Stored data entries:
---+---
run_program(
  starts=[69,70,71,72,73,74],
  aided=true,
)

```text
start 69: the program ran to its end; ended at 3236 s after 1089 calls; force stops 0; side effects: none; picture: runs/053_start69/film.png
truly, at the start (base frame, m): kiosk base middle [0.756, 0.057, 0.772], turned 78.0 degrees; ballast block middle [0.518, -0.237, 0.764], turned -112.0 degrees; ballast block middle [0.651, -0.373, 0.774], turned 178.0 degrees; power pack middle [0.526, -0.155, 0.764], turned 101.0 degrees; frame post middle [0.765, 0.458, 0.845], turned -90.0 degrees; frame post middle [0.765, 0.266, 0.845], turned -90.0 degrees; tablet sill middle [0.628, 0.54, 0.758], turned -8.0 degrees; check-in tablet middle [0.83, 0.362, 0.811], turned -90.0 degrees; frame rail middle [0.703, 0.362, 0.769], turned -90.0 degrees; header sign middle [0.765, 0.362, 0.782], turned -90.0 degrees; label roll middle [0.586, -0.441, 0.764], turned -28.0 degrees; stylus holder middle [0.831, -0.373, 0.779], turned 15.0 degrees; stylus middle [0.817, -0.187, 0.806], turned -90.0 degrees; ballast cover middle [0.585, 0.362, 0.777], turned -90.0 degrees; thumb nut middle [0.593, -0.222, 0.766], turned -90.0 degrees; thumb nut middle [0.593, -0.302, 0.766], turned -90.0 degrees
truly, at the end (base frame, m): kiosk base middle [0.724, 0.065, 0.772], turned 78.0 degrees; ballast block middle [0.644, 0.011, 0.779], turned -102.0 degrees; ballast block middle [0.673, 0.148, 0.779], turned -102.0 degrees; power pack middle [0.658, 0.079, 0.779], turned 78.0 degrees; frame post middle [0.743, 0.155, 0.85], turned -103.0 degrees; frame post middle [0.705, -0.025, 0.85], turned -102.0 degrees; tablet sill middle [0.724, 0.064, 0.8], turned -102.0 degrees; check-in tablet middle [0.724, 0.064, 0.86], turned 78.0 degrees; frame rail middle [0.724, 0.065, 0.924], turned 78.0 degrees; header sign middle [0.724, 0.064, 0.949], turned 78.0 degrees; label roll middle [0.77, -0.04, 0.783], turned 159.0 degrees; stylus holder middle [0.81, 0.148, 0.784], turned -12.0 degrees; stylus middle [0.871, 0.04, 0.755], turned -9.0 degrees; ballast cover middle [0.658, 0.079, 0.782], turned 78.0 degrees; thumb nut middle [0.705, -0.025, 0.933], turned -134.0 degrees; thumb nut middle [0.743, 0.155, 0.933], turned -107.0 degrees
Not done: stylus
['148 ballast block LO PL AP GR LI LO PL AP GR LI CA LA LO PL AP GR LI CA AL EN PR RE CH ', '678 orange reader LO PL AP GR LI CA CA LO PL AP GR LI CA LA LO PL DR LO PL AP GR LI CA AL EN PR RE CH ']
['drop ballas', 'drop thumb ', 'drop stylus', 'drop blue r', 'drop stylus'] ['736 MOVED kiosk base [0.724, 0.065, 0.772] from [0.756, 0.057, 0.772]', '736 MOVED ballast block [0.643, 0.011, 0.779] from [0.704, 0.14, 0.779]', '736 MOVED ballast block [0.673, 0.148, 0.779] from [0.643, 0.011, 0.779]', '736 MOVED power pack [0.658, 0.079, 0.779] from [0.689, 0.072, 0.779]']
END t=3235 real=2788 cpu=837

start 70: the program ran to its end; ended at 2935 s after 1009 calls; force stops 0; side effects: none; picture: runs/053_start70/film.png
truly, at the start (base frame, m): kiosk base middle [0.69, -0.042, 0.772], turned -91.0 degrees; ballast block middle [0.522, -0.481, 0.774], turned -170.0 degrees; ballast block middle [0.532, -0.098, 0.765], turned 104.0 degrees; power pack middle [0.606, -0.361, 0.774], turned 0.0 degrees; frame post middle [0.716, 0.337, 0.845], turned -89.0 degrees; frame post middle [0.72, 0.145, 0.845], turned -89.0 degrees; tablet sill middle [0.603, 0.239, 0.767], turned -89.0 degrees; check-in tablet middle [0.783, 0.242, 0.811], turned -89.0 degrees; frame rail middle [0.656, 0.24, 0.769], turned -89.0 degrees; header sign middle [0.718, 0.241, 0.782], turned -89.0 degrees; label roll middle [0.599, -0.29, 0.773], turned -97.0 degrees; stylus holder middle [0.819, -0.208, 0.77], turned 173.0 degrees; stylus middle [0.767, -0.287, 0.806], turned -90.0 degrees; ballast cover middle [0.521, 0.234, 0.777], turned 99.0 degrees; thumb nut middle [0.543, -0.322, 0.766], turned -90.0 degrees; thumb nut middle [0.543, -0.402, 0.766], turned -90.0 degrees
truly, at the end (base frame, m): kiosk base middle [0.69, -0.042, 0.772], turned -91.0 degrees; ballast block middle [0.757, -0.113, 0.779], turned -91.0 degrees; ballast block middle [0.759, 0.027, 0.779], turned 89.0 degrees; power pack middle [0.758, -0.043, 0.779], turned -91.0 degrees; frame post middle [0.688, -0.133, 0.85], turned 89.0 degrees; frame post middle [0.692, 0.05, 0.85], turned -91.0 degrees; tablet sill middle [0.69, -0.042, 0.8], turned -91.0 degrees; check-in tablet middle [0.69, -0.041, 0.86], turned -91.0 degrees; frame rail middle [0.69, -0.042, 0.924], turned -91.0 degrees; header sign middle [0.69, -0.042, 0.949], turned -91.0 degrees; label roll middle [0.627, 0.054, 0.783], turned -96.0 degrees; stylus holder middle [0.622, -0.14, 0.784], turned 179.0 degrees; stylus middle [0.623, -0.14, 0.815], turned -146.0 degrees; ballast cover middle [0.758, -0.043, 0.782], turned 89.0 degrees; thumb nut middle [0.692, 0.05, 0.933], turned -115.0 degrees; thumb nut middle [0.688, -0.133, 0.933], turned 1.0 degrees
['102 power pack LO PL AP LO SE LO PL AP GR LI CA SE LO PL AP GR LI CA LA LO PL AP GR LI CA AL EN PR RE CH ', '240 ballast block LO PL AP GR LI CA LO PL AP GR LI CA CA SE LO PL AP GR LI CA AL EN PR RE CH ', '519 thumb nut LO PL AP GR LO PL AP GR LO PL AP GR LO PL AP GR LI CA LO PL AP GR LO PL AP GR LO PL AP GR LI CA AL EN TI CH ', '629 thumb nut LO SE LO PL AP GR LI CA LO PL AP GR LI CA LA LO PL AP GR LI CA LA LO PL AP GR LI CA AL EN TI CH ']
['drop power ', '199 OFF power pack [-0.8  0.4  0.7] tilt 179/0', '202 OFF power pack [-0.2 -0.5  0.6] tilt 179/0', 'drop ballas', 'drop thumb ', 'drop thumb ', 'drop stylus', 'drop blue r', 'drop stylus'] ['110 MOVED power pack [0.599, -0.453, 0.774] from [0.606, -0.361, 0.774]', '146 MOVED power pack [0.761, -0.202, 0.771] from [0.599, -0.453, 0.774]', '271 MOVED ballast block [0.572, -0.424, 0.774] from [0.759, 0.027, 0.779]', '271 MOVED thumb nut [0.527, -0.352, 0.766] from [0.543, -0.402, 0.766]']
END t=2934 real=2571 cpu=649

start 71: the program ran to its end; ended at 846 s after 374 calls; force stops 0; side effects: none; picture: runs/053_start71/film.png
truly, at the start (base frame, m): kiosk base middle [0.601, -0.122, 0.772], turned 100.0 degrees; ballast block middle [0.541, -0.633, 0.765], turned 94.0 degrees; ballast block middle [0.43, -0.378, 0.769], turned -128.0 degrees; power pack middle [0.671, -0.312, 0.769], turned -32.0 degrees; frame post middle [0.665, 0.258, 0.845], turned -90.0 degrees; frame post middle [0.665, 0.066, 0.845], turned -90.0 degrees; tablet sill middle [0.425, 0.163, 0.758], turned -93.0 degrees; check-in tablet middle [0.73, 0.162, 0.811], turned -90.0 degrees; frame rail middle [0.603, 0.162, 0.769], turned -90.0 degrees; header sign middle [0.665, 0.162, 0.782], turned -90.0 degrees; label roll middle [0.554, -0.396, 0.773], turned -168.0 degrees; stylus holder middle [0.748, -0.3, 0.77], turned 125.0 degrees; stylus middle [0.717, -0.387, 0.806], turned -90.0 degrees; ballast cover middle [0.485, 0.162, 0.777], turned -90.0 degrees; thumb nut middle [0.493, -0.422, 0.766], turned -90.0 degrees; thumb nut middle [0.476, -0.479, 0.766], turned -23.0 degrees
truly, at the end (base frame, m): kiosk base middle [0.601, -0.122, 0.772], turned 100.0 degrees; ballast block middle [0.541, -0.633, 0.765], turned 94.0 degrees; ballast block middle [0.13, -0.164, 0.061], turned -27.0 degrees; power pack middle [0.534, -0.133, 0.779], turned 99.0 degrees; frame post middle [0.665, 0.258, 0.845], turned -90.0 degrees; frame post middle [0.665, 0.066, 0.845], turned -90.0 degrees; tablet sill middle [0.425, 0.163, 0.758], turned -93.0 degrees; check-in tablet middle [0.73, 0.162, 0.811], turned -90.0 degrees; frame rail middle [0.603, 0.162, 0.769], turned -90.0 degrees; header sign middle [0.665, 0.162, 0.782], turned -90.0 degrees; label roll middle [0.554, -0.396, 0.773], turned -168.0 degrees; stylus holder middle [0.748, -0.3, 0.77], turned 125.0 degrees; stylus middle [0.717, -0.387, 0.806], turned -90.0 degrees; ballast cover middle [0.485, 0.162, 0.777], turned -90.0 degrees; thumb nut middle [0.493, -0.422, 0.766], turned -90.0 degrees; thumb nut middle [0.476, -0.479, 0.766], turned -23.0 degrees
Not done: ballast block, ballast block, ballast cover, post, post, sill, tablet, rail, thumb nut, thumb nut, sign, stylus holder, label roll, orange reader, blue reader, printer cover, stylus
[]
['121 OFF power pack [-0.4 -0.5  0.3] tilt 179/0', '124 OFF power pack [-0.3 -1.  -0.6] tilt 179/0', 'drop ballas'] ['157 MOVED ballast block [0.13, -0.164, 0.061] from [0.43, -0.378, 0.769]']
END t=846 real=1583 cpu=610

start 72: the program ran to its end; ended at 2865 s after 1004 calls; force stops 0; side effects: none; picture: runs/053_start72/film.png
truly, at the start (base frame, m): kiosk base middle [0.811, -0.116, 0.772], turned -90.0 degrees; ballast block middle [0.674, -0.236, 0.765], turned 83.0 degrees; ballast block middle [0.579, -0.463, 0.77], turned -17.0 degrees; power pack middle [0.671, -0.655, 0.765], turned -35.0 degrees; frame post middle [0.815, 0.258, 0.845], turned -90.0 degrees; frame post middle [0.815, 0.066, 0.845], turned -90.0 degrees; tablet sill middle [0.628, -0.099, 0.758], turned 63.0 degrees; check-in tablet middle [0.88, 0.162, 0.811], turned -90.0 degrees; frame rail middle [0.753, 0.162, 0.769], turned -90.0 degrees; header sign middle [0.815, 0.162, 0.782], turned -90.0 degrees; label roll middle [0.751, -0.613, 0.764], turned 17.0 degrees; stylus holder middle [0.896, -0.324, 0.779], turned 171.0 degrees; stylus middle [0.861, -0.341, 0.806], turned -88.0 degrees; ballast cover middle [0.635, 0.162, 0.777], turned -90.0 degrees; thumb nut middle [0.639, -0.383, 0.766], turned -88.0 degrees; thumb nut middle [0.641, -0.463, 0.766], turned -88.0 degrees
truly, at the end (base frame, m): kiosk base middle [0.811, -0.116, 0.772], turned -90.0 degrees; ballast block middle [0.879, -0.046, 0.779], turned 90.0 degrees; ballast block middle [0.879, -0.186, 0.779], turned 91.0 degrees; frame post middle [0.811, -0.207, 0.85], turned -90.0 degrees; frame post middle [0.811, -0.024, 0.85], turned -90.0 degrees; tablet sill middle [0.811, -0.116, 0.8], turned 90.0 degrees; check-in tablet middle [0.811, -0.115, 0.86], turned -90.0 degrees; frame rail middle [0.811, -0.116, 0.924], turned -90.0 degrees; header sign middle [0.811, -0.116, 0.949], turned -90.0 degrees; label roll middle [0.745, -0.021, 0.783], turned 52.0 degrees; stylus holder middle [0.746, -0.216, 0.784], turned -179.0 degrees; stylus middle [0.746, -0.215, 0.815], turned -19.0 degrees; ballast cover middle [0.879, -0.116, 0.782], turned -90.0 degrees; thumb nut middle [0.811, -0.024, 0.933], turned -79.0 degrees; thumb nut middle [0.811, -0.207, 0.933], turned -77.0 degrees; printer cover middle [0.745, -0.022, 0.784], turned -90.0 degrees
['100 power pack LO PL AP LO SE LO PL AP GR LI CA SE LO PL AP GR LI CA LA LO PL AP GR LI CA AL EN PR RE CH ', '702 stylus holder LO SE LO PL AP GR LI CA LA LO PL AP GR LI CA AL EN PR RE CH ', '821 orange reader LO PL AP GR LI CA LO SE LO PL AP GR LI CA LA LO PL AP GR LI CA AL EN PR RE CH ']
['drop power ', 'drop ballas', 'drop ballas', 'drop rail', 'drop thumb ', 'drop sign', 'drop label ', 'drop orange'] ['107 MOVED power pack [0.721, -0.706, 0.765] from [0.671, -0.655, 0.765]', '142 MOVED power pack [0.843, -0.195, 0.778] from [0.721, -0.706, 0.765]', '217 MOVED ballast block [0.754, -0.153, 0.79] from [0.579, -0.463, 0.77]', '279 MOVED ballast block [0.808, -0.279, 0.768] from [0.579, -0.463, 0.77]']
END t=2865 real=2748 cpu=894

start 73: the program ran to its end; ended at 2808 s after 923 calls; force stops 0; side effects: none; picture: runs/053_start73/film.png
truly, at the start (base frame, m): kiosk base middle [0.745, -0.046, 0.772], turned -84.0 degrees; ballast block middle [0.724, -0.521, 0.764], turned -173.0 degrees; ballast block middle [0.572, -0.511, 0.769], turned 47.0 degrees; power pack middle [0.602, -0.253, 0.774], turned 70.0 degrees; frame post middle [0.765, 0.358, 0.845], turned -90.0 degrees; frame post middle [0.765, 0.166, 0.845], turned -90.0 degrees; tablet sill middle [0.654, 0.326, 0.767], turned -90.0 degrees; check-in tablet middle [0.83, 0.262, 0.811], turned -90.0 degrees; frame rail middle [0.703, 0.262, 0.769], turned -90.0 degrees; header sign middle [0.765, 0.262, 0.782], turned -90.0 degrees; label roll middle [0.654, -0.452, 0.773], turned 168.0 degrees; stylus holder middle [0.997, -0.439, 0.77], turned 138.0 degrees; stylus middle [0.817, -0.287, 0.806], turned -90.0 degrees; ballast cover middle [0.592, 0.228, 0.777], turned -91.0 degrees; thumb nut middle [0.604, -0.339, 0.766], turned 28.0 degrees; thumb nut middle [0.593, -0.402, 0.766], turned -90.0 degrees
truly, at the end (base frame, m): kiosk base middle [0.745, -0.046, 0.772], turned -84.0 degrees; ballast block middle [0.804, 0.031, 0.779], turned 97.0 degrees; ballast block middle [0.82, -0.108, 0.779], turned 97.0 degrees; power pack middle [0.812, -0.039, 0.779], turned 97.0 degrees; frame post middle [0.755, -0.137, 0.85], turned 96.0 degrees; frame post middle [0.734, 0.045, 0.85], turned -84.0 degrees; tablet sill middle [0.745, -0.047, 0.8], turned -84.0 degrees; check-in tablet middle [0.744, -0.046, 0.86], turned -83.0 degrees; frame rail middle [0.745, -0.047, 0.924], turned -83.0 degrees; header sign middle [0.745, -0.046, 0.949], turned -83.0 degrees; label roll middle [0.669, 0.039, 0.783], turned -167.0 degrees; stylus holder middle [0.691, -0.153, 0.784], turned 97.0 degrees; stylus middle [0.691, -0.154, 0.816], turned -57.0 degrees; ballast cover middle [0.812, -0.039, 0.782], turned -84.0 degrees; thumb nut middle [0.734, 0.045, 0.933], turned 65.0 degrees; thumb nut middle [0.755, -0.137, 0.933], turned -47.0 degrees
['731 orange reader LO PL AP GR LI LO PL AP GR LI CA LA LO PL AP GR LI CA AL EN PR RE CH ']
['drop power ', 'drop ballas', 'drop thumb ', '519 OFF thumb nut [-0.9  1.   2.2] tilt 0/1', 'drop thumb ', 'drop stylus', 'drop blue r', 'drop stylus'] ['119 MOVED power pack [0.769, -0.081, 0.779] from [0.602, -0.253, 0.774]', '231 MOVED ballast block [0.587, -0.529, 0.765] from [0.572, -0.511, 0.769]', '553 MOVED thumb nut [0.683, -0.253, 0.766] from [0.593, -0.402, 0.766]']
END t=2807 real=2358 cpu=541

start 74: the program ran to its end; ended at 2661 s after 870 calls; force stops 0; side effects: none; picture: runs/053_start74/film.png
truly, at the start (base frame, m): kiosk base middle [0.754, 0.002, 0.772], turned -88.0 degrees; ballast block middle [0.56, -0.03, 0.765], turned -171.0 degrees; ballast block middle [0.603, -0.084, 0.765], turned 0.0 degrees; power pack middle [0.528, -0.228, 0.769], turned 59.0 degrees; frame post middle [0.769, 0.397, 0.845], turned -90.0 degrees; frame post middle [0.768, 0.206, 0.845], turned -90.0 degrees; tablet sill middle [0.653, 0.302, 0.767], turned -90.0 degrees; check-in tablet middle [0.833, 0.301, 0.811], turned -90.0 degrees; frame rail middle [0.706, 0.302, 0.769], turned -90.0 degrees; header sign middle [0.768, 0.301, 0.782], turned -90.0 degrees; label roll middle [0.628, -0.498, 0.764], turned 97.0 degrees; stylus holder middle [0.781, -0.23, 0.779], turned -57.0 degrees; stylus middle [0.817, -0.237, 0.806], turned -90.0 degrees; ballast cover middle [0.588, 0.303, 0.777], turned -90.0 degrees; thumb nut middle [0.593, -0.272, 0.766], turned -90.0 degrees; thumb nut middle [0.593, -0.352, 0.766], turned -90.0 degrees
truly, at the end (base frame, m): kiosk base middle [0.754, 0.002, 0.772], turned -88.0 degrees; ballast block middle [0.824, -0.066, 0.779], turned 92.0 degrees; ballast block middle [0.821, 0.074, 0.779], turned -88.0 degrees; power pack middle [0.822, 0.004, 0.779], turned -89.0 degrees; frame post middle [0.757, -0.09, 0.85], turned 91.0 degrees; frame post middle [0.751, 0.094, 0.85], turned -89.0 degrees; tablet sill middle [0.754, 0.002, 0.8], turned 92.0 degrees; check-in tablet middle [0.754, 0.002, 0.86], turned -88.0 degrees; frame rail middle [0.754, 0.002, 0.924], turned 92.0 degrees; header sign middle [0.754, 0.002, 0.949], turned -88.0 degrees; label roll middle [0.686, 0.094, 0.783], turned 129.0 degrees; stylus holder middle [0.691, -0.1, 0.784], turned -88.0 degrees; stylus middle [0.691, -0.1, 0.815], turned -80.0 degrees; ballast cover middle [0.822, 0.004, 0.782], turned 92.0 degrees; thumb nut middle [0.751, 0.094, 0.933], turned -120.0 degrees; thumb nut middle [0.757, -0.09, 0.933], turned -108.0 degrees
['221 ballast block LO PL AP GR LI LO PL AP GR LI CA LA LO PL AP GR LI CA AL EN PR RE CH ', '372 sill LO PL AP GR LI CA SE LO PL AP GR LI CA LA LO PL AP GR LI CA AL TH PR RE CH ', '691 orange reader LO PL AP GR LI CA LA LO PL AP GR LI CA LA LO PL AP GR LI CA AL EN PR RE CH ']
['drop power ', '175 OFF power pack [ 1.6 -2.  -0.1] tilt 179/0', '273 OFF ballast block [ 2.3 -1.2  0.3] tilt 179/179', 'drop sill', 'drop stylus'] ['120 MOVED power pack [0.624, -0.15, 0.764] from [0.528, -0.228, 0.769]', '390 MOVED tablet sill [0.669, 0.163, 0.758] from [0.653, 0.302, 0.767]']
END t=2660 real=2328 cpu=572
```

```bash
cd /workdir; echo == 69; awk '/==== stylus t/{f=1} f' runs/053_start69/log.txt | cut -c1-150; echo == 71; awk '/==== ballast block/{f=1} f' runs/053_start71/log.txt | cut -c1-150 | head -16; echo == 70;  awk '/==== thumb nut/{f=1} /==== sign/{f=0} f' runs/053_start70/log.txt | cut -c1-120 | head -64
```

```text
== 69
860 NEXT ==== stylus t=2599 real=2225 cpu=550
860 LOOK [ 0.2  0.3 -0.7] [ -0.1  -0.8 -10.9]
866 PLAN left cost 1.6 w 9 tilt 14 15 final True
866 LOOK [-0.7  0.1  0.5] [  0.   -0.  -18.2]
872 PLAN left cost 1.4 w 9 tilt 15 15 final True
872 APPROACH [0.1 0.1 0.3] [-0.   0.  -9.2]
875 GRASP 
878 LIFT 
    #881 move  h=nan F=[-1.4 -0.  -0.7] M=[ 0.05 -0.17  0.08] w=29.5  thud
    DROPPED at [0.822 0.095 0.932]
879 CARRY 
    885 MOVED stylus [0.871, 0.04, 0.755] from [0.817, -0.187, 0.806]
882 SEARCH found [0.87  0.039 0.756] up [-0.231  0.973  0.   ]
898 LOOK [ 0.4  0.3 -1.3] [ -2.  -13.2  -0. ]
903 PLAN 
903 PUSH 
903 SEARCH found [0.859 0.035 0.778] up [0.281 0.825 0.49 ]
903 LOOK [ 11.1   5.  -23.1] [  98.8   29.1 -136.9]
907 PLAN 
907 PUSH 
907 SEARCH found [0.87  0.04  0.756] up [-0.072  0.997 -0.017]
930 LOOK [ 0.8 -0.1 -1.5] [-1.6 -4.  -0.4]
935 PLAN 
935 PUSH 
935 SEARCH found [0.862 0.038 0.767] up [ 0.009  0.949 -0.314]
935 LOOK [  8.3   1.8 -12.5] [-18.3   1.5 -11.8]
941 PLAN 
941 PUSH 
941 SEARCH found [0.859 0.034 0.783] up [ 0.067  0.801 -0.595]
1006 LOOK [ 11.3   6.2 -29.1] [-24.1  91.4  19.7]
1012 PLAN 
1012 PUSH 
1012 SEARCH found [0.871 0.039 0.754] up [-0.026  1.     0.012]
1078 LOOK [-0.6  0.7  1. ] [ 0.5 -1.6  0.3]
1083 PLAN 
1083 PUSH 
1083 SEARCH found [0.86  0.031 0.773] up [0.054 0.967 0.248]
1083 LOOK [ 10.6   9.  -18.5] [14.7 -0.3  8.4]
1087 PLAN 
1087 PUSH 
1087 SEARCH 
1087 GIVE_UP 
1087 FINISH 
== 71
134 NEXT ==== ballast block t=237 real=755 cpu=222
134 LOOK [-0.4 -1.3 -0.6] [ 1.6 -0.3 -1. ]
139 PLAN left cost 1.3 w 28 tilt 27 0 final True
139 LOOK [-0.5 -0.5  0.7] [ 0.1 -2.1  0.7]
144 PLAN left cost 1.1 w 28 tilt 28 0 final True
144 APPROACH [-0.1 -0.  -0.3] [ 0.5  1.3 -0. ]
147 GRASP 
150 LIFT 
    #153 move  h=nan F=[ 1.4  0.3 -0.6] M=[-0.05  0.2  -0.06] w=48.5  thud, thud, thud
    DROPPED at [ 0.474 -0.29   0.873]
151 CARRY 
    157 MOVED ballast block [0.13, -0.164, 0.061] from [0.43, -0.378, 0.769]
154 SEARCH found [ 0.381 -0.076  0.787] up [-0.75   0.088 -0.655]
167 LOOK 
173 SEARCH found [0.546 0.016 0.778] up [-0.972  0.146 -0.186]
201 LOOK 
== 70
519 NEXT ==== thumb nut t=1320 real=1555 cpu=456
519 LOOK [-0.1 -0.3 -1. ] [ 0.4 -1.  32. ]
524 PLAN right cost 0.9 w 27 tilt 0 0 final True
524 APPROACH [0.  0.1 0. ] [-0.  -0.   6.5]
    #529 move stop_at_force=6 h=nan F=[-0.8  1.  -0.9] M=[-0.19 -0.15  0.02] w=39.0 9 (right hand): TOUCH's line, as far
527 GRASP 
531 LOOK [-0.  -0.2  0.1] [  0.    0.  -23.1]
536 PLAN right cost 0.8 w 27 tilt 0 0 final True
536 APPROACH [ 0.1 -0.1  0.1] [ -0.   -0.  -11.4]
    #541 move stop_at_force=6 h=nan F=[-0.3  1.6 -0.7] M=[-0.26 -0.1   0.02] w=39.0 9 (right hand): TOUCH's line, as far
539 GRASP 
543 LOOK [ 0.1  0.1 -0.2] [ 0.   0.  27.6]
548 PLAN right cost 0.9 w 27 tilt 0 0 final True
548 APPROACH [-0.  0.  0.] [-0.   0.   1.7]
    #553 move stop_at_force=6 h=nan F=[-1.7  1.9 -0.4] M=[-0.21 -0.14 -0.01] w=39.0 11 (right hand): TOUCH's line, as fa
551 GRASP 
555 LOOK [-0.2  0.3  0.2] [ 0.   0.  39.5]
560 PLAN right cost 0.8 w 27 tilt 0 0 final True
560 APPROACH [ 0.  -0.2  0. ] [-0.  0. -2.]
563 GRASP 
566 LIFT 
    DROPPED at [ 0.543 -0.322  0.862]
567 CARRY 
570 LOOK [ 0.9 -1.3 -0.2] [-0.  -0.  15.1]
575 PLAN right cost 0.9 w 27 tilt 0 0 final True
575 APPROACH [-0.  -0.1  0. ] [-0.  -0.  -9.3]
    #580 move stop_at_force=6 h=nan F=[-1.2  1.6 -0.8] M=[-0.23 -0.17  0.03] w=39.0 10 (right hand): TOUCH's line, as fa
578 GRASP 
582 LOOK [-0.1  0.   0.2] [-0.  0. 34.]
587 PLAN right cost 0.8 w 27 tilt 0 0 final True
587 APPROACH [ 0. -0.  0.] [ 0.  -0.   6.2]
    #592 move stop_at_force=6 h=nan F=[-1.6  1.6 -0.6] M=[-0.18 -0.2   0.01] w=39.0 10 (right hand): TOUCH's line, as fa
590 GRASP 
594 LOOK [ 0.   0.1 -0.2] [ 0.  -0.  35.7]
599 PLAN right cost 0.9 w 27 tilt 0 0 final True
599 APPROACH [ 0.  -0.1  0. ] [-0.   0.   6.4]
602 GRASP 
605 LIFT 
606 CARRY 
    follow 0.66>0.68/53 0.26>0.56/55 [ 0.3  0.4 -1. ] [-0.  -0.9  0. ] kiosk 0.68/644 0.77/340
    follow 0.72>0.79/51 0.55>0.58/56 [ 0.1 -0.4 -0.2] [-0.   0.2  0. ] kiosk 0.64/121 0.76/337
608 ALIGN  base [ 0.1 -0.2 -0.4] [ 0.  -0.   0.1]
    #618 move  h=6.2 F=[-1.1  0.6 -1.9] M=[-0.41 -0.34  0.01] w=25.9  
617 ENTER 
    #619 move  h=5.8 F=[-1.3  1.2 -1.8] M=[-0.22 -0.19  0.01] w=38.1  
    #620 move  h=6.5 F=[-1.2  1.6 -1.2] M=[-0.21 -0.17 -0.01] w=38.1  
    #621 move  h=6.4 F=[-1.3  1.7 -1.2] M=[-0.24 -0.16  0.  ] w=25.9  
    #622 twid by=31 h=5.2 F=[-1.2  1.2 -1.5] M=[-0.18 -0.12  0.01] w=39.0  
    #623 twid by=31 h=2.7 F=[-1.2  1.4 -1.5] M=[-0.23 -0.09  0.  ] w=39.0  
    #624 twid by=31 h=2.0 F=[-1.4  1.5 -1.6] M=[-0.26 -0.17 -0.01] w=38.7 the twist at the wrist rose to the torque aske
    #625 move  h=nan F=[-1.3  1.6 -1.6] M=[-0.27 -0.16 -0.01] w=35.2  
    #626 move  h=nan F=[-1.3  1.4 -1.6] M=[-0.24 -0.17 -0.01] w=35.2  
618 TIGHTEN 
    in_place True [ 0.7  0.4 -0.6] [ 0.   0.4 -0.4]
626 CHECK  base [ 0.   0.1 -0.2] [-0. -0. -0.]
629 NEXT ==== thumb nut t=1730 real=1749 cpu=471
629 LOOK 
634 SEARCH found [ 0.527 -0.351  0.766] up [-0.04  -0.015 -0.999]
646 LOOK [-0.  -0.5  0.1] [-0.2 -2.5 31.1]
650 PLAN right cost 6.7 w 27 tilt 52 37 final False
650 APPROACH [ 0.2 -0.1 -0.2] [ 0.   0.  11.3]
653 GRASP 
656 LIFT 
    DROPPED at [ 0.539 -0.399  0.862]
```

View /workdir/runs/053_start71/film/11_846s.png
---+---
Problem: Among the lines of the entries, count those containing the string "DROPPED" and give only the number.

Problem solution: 4